The ESG narrative has become familiar but does not yet confront the challenges of a world where interest in sustainability is waning in some regions, political and economic divides are widening, and technology is reshaping the rules of the game. How can boards maintain momentum on climate and social issues when governments are focused on regulation and public interest is fractured?
In this podcast, Dr Sabine Dembkowski, Founder and Managing Partner of Better Boards, discusses whether corporate governance can survive sustainability with Frederik Otto, Director of Advisory and Head of Europe at global consulting and standards firm AccountAbility. Previously, he founded and led The Sustainability Board, a globally recognised think tank for sustainable leadership and corporate governance.
“The purpose of the company is not just to provide profits to shareholders, but to serve all of their stakeholders.”

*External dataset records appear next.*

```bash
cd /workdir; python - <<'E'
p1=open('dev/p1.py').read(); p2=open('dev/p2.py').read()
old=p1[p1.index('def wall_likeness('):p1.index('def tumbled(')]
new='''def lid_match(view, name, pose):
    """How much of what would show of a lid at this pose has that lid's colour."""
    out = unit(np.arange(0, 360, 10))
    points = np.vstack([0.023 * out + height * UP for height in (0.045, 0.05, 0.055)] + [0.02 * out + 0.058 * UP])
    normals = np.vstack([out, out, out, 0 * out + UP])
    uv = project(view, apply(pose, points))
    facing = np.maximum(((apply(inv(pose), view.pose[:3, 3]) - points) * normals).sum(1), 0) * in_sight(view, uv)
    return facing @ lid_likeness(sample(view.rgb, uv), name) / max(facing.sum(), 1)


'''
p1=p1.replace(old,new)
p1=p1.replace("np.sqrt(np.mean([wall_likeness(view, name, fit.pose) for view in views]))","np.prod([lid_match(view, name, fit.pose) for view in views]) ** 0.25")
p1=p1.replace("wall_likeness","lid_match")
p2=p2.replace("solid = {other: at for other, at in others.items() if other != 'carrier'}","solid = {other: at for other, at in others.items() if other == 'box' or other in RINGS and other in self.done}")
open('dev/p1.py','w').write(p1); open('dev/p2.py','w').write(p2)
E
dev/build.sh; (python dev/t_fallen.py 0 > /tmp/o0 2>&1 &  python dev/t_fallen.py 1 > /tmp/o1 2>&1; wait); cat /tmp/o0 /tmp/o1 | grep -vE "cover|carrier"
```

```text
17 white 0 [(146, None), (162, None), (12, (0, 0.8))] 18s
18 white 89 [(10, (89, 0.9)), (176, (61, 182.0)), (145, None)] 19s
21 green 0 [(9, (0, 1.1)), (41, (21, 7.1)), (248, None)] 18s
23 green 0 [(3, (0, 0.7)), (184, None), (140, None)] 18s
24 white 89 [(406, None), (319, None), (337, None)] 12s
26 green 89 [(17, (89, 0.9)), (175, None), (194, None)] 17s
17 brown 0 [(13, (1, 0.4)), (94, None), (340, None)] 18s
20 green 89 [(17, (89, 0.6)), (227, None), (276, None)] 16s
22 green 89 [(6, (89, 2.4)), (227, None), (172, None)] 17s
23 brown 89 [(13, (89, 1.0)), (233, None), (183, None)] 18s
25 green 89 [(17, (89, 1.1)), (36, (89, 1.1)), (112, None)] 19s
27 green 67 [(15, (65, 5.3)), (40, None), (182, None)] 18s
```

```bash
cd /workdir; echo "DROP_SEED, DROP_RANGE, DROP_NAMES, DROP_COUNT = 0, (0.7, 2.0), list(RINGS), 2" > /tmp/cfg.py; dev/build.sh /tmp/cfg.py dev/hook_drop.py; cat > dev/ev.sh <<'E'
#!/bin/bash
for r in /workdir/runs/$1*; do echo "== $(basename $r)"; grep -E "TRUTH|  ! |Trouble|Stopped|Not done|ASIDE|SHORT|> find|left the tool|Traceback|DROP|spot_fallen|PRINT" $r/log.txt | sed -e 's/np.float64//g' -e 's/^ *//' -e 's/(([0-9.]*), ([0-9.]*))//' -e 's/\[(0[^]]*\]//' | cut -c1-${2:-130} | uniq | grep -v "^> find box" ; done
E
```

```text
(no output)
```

Frederik starts by explaining that sustainability is intricately tied to governance through stakeholder management and engagement. He recalls how the topic gained traction from 2017 to 2019, with influential figures such as Larry Fink of BlackRock and the US Business Roundtable emphasising that a company’s purpose extends beyond delivering profits to shareholders. That narrative led to a push for better oversight of sustainability issues.
“The last five years have been quite the journey for sustainability.”
Frederik acknowledges that there is a sense of ideological fatigue around terms such as ESG and sustainability, and these words may even have become divisive, but the underlying issues remain critical. He stresses that a board’s fiduciary duty includes ensuring sustainability matters are given due consideration.
“We were seeing all these shiny sustainability reports and board disclosures… …that were very explicit in how the corporation is providing value to all sorts of stakeholders.”
Frederik explains how the drivers of sustainability have shifted. While employee activism and stakeholder pressure were dominant five years ago, economic challenges such as inflation and layoffs have reduced their influence. Particularly in Europe, regulators have stepped in to fill this gap with legislation.
Frederik highlights three key sustainability trends emerging for the future:
- Nature and Biodiversity - Risks such as biodiversity loss are gaining attention, along with opportunities like nature-based solutions.
- Artificial Intelligence - AI impacts businesses through changes to business models, operational challenges like cybersecurity, and ethical considerations.
- Geopolitics and Geo-economics - Global hostilities, trade restrictions, and national security concerns related to climate change are influencing board agendas.
“Do more scenario planning, do it more provocatively, and look as far as possible.”
Frederik stresses that boards must prioritise long-term sustainability goals alongside immediate operational challenges. He identifies three core responsibilities for boards: routine governance, crisis management, and future planning. He emphasises that robust scenario planning is vital for proactive governance, urging boards to explore even unlikely but plausible future scenarios.
The three top takeaways for effective boards from our conversation are:
1. Align the strategic, strategic intent between organisation management and the board, removing terminology
2. Remove the words sustainability and ESG and consider these as global issues, systemic risks, and opportunities.
3. Try to forecast better and spend more time on talking and thinking about the future.